Scientists have created a one-way sound machine.
The device, called an acoustic circulator, breaks the fundamental principle that sound, and other types of waves, are a two-way street.
The findings, published today (Jan. 30) in the journal Science, could lead to the sound equivalent of a one-way mirror. With such a device, people can hear someone talking, but they themselves cannot be heard. [The 9 Biggest Unsolved Mysteries in Physics]
All waves — whether visible light, sound, radio or otherwise — have a physical property known as time reversal symmetry. What that means is that a wave sent one way can always be sent back.
"If I am able to talk to you, you should be able to talk to me back," said study co-author Andrea Alù, an electrical engineer at the University of Texas at Austin.
For radio waves, researchers figured out how to break this rule using magnetic materials that set electrons spinning in one direction.
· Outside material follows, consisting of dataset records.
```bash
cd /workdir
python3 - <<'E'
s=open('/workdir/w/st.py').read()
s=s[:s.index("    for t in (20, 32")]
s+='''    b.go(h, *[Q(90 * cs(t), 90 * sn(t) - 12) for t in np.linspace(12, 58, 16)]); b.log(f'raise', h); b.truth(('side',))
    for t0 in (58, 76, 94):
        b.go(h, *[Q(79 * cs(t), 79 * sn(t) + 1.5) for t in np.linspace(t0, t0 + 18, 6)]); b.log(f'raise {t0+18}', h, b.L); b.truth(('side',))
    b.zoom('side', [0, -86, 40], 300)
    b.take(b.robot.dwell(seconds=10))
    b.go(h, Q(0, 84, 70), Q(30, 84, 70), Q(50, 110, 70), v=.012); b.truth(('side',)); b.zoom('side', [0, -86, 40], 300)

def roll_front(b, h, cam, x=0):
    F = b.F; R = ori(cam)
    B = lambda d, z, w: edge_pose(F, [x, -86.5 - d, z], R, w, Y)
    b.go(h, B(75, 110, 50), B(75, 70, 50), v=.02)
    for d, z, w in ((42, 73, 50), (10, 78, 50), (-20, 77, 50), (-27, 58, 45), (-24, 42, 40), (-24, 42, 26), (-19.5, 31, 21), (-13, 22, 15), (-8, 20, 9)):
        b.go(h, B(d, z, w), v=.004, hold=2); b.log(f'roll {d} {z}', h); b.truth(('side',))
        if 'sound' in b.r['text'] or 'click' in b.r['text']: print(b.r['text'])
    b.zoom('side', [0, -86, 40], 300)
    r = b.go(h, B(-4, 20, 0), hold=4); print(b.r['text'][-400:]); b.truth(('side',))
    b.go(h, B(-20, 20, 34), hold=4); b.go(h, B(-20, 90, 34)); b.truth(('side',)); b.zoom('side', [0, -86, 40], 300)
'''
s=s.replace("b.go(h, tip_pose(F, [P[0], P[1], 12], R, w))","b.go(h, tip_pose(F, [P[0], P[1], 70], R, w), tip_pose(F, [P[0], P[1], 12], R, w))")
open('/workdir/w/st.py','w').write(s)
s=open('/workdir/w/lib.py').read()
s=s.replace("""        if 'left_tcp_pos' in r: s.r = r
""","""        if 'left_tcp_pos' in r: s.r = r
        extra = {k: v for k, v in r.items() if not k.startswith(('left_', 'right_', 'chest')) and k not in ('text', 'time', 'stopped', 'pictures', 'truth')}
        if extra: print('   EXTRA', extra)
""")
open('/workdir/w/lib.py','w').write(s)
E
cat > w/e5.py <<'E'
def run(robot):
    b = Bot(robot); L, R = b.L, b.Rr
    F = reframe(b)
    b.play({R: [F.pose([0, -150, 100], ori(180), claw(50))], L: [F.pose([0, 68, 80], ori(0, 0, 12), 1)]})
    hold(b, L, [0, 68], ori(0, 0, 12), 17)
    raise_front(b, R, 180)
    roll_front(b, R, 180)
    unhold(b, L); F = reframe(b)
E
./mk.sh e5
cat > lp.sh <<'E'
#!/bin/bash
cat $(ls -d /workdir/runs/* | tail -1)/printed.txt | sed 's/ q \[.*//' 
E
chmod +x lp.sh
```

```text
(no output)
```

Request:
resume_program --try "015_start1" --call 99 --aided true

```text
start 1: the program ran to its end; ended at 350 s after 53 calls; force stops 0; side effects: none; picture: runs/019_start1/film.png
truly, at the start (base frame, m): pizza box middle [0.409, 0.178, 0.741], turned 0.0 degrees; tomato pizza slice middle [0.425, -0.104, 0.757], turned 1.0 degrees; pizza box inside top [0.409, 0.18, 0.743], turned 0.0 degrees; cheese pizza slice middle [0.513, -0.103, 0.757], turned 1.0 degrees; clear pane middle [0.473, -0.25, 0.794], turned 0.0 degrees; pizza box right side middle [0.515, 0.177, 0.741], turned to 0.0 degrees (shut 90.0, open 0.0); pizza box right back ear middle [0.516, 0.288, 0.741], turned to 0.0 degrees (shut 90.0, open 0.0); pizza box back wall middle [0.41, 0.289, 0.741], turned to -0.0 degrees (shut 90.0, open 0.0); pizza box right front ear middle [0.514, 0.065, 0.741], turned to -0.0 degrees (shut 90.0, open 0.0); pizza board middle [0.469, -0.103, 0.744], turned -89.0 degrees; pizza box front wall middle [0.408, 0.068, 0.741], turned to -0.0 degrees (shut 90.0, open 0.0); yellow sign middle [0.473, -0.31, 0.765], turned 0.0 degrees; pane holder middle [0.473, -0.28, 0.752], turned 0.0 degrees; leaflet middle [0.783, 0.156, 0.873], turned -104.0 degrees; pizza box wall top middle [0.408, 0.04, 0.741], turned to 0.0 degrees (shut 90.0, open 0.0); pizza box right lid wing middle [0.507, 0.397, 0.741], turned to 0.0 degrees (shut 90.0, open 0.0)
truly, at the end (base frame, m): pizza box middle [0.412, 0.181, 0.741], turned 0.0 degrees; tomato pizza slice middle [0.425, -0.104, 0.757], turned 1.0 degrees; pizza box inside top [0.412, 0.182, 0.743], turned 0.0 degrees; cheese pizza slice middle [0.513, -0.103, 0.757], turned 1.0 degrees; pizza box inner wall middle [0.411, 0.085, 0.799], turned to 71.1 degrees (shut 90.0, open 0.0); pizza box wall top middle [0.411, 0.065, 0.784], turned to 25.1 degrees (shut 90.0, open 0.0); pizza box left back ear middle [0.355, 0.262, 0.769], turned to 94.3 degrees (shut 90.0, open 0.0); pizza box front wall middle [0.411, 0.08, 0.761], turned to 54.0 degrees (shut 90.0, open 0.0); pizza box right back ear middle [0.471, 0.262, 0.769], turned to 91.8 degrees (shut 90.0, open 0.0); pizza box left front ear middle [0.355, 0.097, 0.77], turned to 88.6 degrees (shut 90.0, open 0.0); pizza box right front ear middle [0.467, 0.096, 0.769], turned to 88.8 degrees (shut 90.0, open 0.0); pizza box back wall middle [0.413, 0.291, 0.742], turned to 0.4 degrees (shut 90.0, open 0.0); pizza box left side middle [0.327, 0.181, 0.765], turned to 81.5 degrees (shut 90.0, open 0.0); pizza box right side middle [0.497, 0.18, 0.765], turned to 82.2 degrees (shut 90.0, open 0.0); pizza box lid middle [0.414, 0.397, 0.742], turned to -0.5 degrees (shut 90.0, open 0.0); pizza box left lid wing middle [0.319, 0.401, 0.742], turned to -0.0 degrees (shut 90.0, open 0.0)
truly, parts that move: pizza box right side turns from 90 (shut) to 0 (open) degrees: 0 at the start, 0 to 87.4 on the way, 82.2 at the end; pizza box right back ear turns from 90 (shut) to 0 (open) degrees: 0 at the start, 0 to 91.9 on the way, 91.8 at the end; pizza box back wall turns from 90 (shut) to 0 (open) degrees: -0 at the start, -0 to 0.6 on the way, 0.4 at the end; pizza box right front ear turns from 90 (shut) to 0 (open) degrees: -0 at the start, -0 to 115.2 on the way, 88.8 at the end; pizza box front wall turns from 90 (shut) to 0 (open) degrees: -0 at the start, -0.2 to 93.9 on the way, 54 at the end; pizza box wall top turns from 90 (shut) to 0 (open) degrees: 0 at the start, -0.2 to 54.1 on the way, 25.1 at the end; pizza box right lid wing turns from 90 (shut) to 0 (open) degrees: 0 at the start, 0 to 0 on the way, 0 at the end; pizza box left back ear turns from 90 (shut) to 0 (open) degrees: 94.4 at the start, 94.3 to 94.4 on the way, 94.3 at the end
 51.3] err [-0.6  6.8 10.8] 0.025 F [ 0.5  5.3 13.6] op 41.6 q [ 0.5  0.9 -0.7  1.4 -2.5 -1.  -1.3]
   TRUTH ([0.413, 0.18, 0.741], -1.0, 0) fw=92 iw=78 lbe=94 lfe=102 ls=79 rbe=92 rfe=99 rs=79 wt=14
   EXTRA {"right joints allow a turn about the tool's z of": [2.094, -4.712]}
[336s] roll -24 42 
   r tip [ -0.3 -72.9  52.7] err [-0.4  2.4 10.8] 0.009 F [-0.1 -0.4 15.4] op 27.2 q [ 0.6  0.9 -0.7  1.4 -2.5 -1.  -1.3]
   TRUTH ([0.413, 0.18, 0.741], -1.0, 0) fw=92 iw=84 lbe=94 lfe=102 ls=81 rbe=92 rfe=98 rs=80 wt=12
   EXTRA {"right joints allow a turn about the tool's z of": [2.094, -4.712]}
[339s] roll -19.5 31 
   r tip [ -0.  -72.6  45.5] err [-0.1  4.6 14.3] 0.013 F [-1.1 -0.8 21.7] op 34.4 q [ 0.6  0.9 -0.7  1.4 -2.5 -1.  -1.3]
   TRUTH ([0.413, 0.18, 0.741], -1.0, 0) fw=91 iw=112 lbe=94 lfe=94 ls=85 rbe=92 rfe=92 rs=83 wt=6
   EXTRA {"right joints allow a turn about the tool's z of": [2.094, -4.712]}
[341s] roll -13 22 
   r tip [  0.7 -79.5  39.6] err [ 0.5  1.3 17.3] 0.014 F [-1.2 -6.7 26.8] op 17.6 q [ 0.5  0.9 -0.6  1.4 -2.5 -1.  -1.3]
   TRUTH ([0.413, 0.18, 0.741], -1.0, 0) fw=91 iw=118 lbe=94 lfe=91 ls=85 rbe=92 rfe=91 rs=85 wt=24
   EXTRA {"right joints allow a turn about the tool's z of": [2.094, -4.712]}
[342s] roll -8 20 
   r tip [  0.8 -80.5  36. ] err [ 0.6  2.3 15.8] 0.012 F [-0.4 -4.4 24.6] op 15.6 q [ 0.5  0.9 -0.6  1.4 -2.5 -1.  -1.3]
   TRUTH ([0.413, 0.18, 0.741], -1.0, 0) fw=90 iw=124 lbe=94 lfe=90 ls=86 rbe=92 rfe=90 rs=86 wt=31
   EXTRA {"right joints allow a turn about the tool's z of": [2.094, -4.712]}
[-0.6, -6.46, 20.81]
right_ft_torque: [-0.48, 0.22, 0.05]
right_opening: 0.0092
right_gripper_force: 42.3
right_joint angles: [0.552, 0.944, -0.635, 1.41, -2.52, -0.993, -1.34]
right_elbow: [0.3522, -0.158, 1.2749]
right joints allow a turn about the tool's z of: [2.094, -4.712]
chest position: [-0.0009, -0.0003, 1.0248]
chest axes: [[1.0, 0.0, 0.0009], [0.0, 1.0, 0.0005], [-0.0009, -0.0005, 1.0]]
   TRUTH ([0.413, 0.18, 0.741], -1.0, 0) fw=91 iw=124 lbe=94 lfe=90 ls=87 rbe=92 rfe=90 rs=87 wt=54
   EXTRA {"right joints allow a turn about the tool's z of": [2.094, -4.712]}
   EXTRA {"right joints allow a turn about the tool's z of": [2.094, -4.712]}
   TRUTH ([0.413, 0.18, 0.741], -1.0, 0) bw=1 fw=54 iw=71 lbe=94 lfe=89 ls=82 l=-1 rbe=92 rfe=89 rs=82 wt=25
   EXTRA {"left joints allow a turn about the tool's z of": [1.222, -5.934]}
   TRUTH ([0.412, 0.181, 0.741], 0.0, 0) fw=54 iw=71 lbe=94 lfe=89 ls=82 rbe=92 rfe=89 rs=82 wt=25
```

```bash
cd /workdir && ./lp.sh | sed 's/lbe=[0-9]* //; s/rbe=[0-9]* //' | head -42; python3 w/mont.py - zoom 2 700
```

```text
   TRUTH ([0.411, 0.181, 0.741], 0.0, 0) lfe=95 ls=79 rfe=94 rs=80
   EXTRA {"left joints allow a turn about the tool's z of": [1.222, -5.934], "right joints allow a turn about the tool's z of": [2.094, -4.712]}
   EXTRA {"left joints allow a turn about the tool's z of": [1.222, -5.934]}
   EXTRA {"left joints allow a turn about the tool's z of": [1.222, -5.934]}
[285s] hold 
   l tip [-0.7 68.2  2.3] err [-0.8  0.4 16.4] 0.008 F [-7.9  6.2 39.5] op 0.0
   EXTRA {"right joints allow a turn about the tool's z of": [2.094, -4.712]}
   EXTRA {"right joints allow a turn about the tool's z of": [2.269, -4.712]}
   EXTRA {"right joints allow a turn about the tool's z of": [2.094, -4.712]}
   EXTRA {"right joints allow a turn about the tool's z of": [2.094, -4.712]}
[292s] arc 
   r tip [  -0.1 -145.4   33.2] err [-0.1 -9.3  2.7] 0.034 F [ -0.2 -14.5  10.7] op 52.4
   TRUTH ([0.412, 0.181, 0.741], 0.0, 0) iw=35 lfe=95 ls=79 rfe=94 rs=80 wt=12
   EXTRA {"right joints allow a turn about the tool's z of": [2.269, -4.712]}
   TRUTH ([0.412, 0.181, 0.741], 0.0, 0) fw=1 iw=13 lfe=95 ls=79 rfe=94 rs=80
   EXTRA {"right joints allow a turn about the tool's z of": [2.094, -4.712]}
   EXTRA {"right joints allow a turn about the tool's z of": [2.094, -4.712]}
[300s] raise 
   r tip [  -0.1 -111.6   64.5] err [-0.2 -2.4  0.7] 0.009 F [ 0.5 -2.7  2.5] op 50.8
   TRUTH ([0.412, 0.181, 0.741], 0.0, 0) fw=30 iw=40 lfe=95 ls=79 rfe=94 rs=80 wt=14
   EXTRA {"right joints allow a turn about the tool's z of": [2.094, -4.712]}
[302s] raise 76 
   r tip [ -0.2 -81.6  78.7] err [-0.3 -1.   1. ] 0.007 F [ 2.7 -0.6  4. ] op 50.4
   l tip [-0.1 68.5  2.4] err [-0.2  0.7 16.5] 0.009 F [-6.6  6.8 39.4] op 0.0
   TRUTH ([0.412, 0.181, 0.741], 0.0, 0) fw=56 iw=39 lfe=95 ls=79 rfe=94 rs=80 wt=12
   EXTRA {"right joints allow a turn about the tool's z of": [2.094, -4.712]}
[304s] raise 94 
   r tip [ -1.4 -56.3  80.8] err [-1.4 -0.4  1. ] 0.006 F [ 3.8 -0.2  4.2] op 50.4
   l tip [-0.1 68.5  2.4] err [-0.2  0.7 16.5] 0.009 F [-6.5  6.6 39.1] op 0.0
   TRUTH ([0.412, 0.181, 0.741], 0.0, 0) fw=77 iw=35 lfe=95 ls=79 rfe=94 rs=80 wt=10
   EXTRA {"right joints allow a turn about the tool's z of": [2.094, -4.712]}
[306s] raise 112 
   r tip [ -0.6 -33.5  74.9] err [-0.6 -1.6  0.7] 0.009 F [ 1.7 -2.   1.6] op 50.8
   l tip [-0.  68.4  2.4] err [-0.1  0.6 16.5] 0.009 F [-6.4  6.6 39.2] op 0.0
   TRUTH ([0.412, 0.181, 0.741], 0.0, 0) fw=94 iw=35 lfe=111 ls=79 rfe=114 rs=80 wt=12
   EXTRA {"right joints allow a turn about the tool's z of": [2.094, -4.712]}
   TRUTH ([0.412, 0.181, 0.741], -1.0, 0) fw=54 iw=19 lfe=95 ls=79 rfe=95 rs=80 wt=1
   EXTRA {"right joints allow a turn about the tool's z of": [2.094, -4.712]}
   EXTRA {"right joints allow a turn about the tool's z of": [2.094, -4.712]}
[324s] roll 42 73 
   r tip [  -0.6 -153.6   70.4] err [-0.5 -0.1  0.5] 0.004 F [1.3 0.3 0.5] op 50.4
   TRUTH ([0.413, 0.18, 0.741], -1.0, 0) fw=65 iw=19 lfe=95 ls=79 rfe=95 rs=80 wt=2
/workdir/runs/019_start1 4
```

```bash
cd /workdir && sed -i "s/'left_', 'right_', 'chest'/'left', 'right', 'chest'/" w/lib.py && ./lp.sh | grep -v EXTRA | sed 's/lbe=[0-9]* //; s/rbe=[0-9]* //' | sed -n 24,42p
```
The resulting radio waves detect the difference in the material in one direction versus the other, preventing reverse transmission. As a result, transmission towers can broadcast the top 40 hits, without having the radio waves bounce back.
But so far, researchers hadn't figured out how to complete the trick for other types of waves.
To accomplish the feat with sound waves, which are pressure oscillations in the air, the team created a cavity loaded with tiny CPU (central processing unit) fans that spin the air with a specific velocity. As sound waves go through the cavity, they are routed through one of three pipes (think of a sea star with the cavity in the center and each of the pipes is one of the sea star's appendages), each of which has a microphone at the end.
The air is spinning in one direction, so the flow of air "feels" different to the wave in one direction versus the other, preventing backward transmission. As a result, sound waves can go in, but they can't go the other way. The result is one-directional sound.
So, for instance, the listener at the end of the first pipe may send a sound signal to the second pipe, but the first pipe can't hear sound from the second. The second pipe may be able to send a signal to the third pipe, but not receive one.
The new technique could be used to create the sound equivalent of one-way glass. There are some obviously stealthy ways to use the method, such as in spying devices.
"I can listen to you, but you cannot detect me back, you cannot hear my presence," Alù told LiveScience.
But the principle could also potentially be used to create one-way light waves.
The findings will likely lead to many useful applications, said Sebastien Guenneau, a metamaterials researcher at the Institut Fresnel in France, who was not involved in the study
"I would be surprised if sound industries do not pick up this idea," Guenneau told LiveScience. "This could have great applications in sound insulation of motorways, music studios, submarines and airplanes."